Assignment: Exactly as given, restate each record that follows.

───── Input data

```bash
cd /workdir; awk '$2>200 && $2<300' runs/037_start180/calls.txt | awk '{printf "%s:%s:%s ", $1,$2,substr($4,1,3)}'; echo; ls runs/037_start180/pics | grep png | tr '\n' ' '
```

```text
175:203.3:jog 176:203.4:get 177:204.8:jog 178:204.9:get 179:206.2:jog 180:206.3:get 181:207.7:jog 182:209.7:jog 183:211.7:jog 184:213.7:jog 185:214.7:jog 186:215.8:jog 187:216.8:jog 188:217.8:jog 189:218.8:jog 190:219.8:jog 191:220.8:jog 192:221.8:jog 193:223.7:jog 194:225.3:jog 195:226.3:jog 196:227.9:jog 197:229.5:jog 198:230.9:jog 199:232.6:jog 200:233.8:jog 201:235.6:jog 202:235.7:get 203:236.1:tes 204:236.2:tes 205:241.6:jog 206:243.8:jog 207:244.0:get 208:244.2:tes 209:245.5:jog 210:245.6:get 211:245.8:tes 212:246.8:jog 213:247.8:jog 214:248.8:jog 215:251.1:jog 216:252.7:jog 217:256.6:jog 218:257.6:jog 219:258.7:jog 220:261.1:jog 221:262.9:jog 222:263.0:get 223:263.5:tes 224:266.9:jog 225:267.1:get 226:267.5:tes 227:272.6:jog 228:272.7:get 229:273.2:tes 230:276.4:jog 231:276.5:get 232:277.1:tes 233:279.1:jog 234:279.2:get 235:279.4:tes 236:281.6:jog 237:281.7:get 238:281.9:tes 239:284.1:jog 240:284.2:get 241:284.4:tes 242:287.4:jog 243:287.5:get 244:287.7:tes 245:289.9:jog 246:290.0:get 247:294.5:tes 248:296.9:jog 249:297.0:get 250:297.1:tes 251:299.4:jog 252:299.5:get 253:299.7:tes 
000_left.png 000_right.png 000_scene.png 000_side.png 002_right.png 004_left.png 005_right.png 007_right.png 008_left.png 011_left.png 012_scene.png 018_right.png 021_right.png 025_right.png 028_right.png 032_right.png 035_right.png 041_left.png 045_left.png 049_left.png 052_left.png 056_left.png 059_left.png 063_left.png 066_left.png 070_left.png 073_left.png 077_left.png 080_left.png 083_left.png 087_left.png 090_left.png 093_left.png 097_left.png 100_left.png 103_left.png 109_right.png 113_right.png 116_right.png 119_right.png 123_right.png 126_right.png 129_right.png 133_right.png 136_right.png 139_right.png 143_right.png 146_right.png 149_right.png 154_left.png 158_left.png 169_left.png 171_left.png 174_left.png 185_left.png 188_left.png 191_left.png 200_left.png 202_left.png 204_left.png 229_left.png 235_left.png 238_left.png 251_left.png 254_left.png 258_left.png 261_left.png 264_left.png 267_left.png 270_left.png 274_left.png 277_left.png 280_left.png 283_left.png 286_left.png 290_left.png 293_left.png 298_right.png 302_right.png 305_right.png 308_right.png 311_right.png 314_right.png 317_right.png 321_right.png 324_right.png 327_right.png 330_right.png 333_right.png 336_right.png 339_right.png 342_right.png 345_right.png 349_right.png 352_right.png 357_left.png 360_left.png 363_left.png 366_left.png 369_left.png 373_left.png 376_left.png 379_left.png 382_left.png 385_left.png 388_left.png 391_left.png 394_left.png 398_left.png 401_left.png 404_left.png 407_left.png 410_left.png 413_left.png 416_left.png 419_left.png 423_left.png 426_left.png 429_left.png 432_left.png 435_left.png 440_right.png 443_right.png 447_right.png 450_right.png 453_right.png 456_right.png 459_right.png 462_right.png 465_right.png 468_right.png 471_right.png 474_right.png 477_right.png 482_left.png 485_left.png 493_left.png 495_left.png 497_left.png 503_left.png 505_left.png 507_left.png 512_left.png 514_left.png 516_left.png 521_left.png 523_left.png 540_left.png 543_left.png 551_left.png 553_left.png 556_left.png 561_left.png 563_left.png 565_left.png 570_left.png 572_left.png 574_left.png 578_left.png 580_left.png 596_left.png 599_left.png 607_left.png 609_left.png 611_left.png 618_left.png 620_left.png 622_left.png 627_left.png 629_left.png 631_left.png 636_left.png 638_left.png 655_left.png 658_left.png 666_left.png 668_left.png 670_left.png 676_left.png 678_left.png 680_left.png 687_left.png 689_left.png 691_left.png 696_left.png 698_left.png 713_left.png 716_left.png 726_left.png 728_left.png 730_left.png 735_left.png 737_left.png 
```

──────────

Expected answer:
```bash
cd /workdir; awk '$2>200 && $2<300' runs/037_start180/calls.txt | awk '{printf "%s:%s:%s ", $1,$2,substr($4,1,3)}'; echo; ls runs/037_start180/pics | grep png | tr '\n' ' '
```

```text
175:203.3:jog 176:203.4:get 177:204.8:jog 178:204.9:get 179:206.2:jog 180:206.3:get 181:207.7:jog 182:209.7:jog 183:211.7:jog 184:213.7:jog 185:214.7:jog 186:215.8:jog 187:216.8:jog 188:217.8:jog 189:218.8:jog 190:219.8:jog 191:220.8:jog 192:221.8:jog 193:223.7:jog 194:225.3:jog 195:226.3:jog 196:227.9:jog 197:229.5:jog 198:230.9:jog 199:232.6:jog 200:233.8:jog 201:235.6:jog 202:235.7:get 203:236.1:tes 204:236.2:tes 205:241.6:jog 206:243.8:jog 207:244.0:get 208:244.2:tes 209:245.5:jog 210:245.6:get 211:245.8:tes 212:246.8:jog 213:247.8:jog 214:248.8:jog 215:251.1:jog 216:252.7:jog 217:256.6:jog 218:257.6:jog 219:258.7:jog 220:261.1:jog 221:262.9:jog 222:263.0:get 223:263.5:tes 224:266.9:jog 225:267.1:get 226:267.5:tes 227:272.6:jog 228:272.7:get 229:273.2:tes 230:276.4:jog 231:276.5:get 232:277.1:tes 233:279.1:jog 234:279.2:get 235:279.4:tes 236:281.6:jog 237:281.7:get 238:281.9:tes 239:284.1:jog 240:284.2:get 241:284.4:tes 242:287.4:jog 243:287.5:get 244:287.7:tes 245:289.9:jog 246:290.0:get 247:294.5:tes 248:296.9:jog 249:297.0:get 250:297.1:tes 251:299.4:jog 252:299.5:get 253:299.7:tes 
000_left.png 000_right.png 000_scene.png 000_side.png 002_right.png 004_left.png 005_right.png 007_right.png 008_left.png 011_left.png 012_scene.png 018_right.png 021_right.png 025_right.png 028_right.png 032_right.png 035_right.png 041_left.png 045_left.png 049_left.png 052_left.png 056_left.png 059_left.png 063_left.png 066_left.png 070_left.png 073_left.png 077_left.png 080_left.png 083_left.png 087_left.png 090_left.png 093_left.png 097_left.png 100_left.png 103_left.png 109_right.png 113_right.png 116_right.png 119_right.png 123_right.png 126_right.png 129_right.png 133_right.png 136_right.png 139_right.png 143_right.png 146_right.png 149_right.png 154_left.png 158_left.png 169_left.png 171_left.png 174_left.png 185_left.png 188_left.png 191_left.png 200_left.png 202_left.png 204_left.png 229_left.png 235_left.png 238_left.png 251_left.png 254_left.png 258_left.png 261_left.png 264_left.png 267_left.png 270_left.png 274_left.png 277_left.png 280_left.png 283_left.png 286_left.png 290_left.png 293_left.png 298_right.png 302_right.png 305_right.png 308_right.png 311_right.png 314_right.png 317_right.png 321_right.png 324_right.png 327_right.png 330_right.png 333_right.png 336_right.png 339_right.png 342_right.png 345_right.png 349_right.png 352_right.png 357_left.png 360_left.png 363_left.png 366_left.png 369_left.png 373_left.png 376_left.png 379_left.png 382_left.png 385_left.png 388_left.png 391_left.png 394_left.png 398_left.png 401_left.png 404_left.png 407_left.png 410_left.png 413_left.png 416_left.png 419_left.png 423_left.png 426_left.png 429_left.png 432_left.png 435_left.png 440_right.png 443_right.png 447_right.png 450_right.png 453_right.png 456_right.png 459_right.png 462_right.png 465_right.png 468_right.png 471_right.png 474_right.png 477_right.png 482_left.png 485_left.png 493_left.png 495_left.png 497_left.png 503_left.png 505_left.png 507_left.png 512_left.png 514_left.png 516_left.png 521_left.png 523_left.png 540_left.png 543_left.png 551_left.png 553_left.png 556_left.png 561_left.png 563_left.png 565_left.png 570_left.png 572_left.png 574_left.png 578_left.png 580_left.png 596_left.png 599_left.png 607_left.png 609_left.png 611_left.png 618_left.png 620_left.png 622_left.png 627_left.png 629_left.png 631_left.png 636_left.png 638_left.png 655_left.png 658_left.png 666_left.png 668_left.png 670_left.png 676_left.png 678_left.png 680_left.png 687_left.png 689_left.png 691_left.png 696_left.png 698_left.png 713_left.png 716_left.png 726_left.png 728_left.png 730_left.png 735_left.png 737_left.png 
```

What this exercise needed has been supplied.